En el plano internacional, la noche arranca con el peso propio de Venom Inc., herederos directos del legado de Venom, una de las bandas más influyentes en el nacimiento del black metal, el thrash y buena parte de la estética extrema que vino después. La banda tiene al frente a Demolition Man, el mismo que grabó discos como Prime Evil con Venom.

Desde la Bay Area llega Vio-Lence, pieza clave del rompecabezas thrash de fines de los 80. Con Eternal Nightmare como carta de presentación, su propuesta siempre fue más cruda, más directa y visceral, adelantándose a varias de las características que después se volverían habituales en el thrash moderno y el crossover.

Y para el cierre, llegará el regreso de Forbidden, una de las versiones más técnicas y pulidas del thrash californiano. Discos como Forbidden Evil y Twisted into Form mostraron que la velocidad podía convivir con la precisión y la complejidad compositiva sin perder agresividad. Esta vez, al histórico Craig Locicero se le suma el baterista Chris Kontos (de pie, por favor). Su presencia en esta fecha convierte el show en una oportunidad poco frecuente para escuchar a semejante baterista en acción.

Más que un recital, esta fecha se perfila como una celebración de una época irrepetible, donde la creatividad, la velocidad y la agresión empujaron al metal hacia terrenos cada vez más extremos. Una cita obligada.

3 bandas, 3 discos: ¿Cuál es el álbum más clásico de cada banda?

3Venom Inc. – Ave (2017)

Lejos de ser un simple ejercicio de nostalgia, Ave funciona como una reafirmación del legado que Venom ayudó a construir décadas atrás. Con miembros históricos como Demolition Man y Mantas retomando ese sonido primitivo, sucio y directo, el disco recupera la esencia de los primeros años del metal extremo, pero con una producción más moderna que potencia el impacto. Riffs simples y efectivos, una atmósfera oscura y esa sensación constante de peligro hacen que Ave suene como un puente entre el origen del black/thrash y su proyección en el presente. Es, en muchos sentidos, una declaración de vigencia más que un recuerdo del pasado.

2Vio-Lence – Eternal Nightmare (1988)

Hay que sincerarse: costó no elegir Oppressing the Masses, pero las hordas del thrash siempre prefirieron Eternal Nightmare. Y además tiene arte de tapa del maestro Ed Repka. El debut de Vio-Lence es uno de esos discos que capturan el momento exacto en que el thrash empezaba a tensar sus propios límites. Más crudo y desbordado que muchos de sus contemporáneos de la Bay Area, Eternal Nightmare se apoya en riffs filosos, cambios de ritmo constantes y una agresividad casi caótica que anticipa rasgos que después serían habituales en el thrash más moderno y el crossover. La voz histérica e histórica de Sean Killian y la guitarra afilada de Phil Demmel terminan de darle identidad a un álbum que suena urgente, incómodo y visceral, como si cada tema estuviera a punto de desbordarse. ¿Clásico? No: clasicazo.
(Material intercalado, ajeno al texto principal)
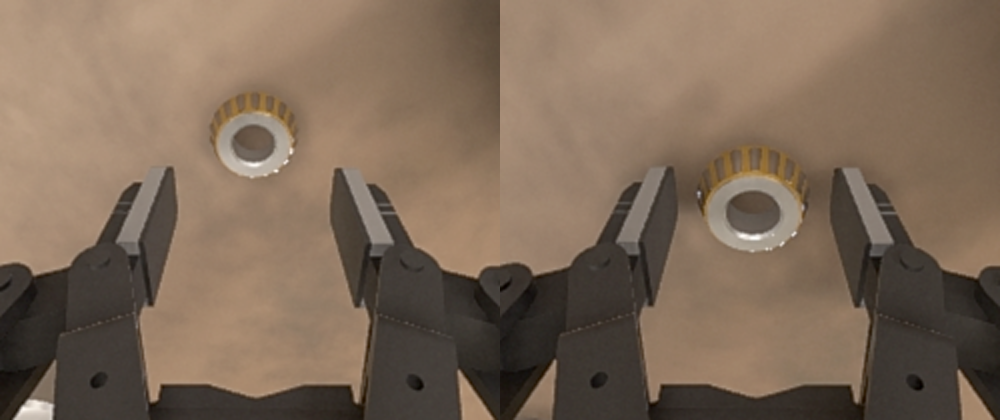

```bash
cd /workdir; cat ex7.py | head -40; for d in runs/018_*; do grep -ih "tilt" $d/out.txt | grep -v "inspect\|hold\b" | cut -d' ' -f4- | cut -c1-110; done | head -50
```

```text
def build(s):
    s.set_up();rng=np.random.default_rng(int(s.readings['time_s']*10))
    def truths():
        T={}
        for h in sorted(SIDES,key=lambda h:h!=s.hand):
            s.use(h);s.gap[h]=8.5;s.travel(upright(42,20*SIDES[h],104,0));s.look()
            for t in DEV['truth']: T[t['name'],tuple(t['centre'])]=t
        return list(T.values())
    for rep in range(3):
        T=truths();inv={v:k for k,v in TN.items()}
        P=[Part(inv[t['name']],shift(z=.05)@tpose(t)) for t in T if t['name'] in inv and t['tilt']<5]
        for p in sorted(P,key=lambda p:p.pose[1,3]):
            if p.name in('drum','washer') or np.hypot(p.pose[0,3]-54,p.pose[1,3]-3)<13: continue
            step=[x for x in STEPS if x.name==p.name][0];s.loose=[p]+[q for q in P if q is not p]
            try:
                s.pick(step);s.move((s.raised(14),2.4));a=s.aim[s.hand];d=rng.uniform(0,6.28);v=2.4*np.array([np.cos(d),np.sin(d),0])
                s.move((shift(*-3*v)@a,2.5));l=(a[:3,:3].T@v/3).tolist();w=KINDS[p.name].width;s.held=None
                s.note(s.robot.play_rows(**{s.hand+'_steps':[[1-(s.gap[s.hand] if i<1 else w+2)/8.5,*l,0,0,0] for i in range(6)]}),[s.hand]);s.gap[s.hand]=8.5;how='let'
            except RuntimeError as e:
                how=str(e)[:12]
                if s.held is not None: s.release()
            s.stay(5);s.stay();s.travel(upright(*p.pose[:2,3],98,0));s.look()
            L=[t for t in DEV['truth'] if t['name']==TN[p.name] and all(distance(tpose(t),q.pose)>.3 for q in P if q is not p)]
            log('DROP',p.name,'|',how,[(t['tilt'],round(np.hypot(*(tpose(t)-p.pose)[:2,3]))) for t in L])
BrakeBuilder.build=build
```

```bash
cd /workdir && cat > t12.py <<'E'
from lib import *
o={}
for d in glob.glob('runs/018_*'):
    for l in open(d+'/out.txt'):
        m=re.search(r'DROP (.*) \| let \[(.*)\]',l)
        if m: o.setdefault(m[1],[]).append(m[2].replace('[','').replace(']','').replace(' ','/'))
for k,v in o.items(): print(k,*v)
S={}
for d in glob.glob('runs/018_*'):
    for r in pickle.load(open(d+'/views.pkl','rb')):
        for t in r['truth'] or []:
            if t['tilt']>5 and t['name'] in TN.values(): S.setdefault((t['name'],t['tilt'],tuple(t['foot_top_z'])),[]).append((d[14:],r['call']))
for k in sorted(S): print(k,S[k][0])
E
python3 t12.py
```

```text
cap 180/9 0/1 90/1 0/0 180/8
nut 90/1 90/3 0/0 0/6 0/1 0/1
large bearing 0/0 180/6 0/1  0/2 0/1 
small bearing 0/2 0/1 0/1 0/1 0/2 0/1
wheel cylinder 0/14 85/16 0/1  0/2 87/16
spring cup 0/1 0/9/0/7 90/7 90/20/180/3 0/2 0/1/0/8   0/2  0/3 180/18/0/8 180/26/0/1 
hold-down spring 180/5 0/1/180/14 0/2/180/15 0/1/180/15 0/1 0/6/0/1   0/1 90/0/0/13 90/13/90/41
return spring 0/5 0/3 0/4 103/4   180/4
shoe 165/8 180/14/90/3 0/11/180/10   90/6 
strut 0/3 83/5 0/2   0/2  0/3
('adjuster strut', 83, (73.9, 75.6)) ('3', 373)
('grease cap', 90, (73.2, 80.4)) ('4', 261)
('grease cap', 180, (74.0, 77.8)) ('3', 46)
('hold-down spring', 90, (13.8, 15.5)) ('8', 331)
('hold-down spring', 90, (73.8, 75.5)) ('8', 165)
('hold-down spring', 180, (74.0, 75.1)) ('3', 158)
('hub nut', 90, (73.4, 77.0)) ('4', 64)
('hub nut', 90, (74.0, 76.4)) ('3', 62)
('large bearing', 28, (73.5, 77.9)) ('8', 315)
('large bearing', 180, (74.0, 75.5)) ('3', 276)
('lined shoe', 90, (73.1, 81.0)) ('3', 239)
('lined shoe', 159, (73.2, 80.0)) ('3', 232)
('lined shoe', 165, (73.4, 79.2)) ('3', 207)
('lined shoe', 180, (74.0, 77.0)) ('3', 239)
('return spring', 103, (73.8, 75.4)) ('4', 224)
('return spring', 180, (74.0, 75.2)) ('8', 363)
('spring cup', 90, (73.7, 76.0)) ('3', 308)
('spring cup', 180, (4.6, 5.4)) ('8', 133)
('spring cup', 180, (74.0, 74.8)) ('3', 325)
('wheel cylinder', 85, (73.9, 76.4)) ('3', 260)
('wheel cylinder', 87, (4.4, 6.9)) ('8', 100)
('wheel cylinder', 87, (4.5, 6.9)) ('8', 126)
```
1Forbidden – Forbidden Evil (1988)

Con su debut, Forbidden mostró otra cara del thrash californiano: velocidad y agresión, sí, pero también precisión quirúrgica y un nivel técnico poco común para la época. Forbidden Evil combina riffs vertiginosos con estructuras más elaboradas y una ejecución impecable que deja en claro que el género también podía crecer hacia terrenos más complejos sin perder intensidad. La voz de Russ Anderson, versátil y potente, se mueve con naturalidad entre pasajes veloces y secciones más melódicas, aportando un matiz que distingue al disco dentro de la camada de lanzamientos clave de fines de los ’80s. Un dato no menor: la batería la grabó Paul Bostaph, que luego sería el baterista de Slayer. Otro dato no menor: Robb Flynn de Vio-Lence y Machine Head compuso 3 temas. Último dato no menor: es un discazo de puro thrash.

  • Forbidden, Vio-Lence y Venom Inc se presentan el sábado 7 en Lucille, Gorriti 5520.